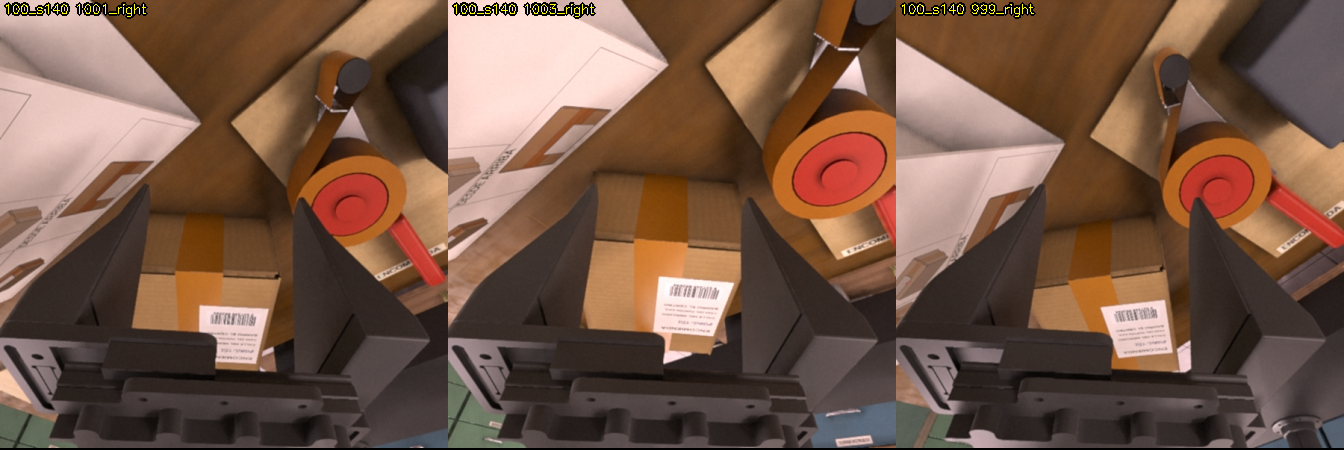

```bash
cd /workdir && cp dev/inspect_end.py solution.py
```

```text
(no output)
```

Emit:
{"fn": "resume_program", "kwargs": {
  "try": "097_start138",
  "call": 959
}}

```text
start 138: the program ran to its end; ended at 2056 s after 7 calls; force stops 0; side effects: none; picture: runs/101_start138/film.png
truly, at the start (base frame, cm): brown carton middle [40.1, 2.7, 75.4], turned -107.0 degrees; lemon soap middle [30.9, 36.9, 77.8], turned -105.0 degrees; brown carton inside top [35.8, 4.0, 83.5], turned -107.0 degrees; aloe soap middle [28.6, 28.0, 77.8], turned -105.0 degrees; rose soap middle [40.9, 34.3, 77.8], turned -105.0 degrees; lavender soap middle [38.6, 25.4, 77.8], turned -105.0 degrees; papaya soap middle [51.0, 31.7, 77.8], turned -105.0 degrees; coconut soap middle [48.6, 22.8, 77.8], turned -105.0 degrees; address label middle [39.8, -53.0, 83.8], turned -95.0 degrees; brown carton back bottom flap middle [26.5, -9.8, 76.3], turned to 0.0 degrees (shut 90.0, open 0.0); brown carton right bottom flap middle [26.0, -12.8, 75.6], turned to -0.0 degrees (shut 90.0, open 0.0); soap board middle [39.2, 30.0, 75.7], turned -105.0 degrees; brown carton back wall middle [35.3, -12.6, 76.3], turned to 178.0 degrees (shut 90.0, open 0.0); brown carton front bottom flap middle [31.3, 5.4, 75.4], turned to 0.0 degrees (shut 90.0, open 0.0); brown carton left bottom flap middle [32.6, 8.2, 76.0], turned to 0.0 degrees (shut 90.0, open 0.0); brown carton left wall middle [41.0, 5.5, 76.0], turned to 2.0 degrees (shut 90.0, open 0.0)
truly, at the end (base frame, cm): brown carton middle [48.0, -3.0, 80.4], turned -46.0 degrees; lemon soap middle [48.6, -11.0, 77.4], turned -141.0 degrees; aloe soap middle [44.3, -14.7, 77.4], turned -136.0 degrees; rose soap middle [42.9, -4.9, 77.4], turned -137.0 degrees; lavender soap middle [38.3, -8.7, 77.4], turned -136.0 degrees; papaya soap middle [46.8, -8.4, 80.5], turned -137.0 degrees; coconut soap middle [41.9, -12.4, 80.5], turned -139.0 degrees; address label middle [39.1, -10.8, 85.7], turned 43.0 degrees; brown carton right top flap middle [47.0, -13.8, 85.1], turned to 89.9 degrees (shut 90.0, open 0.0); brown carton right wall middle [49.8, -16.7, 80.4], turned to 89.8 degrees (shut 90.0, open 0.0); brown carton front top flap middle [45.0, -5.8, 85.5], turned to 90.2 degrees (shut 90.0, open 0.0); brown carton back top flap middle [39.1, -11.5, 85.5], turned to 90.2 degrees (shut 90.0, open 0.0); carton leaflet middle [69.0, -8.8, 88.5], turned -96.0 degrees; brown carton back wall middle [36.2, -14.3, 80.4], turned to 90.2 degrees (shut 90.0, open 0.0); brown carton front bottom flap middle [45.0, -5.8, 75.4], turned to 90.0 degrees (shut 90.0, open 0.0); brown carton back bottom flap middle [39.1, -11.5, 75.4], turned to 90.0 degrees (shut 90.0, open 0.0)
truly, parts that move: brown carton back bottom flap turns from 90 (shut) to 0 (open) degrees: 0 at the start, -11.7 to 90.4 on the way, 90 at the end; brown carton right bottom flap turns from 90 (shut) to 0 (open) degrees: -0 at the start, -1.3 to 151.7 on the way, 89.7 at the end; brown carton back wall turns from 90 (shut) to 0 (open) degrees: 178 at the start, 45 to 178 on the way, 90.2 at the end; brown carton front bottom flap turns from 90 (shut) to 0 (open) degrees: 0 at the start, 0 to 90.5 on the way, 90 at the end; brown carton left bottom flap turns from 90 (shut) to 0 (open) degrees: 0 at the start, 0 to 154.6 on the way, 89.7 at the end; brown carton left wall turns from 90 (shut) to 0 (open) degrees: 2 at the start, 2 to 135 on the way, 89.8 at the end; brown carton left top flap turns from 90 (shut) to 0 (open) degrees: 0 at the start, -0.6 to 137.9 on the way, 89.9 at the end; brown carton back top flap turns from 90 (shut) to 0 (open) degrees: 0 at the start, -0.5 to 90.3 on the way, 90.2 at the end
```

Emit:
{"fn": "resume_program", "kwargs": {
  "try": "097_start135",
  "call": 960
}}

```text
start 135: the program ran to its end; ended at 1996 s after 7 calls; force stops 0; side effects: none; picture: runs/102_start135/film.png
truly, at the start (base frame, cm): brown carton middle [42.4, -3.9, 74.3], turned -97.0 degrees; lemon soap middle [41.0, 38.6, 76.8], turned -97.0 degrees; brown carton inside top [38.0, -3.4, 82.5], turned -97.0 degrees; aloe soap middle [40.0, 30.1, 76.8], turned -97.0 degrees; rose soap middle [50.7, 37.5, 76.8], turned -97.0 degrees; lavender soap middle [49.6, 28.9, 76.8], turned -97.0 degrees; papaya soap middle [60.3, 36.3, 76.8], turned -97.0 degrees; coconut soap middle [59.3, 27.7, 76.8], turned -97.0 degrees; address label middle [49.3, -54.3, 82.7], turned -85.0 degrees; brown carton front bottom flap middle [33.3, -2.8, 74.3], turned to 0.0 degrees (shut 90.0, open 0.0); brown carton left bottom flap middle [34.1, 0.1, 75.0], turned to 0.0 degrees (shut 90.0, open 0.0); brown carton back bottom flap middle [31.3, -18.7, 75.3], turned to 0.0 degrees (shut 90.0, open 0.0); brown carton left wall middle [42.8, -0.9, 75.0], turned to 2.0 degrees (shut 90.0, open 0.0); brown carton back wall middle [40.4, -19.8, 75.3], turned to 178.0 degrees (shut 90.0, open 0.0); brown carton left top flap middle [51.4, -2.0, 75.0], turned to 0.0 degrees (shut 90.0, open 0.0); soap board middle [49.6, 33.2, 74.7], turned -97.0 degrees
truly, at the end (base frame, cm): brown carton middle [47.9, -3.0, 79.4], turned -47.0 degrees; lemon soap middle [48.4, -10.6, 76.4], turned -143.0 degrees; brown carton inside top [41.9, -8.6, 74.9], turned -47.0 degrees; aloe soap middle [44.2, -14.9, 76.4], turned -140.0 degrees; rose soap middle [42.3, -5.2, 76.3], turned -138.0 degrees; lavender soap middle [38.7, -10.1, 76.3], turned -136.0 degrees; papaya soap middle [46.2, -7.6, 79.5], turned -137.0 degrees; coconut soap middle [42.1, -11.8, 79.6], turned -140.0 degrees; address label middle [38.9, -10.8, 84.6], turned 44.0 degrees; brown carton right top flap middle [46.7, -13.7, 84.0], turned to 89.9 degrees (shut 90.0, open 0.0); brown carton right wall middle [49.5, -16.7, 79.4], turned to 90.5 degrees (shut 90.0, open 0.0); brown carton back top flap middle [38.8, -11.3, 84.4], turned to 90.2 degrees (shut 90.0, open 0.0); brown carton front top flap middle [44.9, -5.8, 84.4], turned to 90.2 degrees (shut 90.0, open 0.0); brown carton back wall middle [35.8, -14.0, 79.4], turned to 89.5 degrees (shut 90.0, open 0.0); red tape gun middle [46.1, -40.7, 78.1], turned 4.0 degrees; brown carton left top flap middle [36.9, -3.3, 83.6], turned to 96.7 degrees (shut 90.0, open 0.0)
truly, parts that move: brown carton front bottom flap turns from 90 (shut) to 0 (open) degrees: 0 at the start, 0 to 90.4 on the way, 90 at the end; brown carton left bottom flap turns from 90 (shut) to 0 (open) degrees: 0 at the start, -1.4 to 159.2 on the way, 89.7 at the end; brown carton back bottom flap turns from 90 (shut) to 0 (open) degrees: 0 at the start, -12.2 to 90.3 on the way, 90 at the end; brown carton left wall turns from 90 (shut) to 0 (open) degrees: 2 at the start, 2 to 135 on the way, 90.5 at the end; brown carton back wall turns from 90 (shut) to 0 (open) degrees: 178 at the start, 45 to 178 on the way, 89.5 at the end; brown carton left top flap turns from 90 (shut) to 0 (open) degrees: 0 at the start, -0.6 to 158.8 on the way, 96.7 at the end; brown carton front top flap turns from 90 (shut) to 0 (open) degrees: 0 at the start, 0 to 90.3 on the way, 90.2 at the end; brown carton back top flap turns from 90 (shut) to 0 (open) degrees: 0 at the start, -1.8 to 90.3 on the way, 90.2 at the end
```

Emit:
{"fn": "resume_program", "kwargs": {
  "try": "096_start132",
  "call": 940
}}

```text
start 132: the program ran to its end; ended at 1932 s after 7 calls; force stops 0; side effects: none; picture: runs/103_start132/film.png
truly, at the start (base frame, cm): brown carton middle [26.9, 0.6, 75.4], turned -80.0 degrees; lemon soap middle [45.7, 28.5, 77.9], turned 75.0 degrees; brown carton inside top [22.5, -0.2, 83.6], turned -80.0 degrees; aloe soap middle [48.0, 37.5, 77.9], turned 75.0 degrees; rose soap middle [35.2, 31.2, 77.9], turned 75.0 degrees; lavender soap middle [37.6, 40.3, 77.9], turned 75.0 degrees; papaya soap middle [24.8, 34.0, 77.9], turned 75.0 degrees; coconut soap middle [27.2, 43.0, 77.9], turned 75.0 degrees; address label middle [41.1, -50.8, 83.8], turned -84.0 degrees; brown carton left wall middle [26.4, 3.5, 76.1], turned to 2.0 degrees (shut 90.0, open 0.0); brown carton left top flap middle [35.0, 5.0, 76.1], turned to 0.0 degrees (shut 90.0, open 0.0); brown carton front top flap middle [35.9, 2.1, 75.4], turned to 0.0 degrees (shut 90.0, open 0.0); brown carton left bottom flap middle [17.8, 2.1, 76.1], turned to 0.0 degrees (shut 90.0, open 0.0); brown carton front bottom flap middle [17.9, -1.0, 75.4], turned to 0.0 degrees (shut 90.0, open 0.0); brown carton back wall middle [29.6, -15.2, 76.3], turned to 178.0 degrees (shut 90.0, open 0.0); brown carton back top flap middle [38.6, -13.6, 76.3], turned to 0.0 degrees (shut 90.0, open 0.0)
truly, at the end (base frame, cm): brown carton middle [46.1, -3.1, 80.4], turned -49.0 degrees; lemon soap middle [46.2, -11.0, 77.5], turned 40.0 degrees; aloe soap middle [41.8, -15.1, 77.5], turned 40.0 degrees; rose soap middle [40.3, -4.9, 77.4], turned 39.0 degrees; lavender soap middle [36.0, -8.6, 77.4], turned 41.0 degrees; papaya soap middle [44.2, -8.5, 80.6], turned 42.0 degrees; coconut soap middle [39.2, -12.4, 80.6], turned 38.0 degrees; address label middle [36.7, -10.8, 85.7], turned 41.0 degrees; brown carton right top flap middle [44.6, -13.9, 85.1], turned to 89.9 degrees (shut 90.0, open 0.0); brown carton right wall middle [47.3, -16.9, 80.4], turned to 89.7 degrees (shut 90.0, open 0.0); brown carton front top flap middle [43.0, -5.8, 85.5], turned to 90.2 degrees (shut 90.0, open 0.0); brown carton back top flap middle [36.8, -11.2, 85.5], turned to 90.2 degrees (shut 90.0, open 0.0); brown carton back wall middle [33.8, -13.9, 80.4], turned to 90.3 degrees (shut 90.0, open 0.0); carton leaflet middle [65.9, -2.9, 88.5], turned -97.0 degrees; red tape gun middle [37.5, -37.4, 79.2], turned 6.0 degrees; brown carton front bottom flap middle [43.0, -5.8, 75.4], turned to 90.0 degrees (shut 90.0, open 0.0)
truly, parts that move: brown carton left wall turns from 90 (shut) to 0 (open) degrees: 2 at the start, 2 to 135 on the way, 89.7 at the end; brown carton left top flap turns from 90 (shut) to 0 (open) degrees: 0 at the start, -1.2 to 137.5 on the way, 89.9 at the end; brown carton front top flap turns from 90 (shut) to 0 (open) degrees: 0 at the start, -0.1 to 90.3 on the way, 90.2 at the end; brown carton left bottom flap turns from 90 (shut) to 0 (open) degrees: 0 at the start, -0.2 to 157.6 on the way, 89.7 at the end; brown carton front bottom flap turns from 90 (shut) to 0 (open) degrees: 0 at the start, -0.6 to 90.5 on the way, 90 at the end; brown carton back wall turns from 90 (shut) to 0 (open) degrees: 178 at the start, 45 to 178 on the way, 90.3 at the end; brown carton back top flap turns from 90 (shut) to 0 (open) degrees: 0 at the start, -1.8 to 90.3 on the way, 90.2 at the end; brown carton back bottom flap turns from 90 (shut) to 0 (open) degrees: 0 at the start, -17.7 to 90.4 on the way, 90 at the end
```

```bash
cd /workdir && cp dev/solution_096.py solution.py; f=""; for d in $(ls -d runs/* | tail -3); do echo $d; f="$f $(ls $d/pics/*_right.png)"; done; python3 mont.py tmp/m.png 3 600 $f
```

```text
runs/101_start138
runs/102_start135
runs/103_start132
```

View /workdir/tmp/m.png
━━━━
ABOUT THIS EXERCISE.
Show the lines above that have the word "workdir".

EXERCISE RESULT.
cd /workdir && cp dev/inspect_end.py solution.py
cd /workdir && cp dev/solution_096.py solution.py; f=""; for d in $(ls -d runs/* | tail -3); do echo $d; f="$f $(ls $d/pics/*_right.png)"; done; python3 mont.py tmp/m.png 3 600 $f
View /workdir/tmp/m.png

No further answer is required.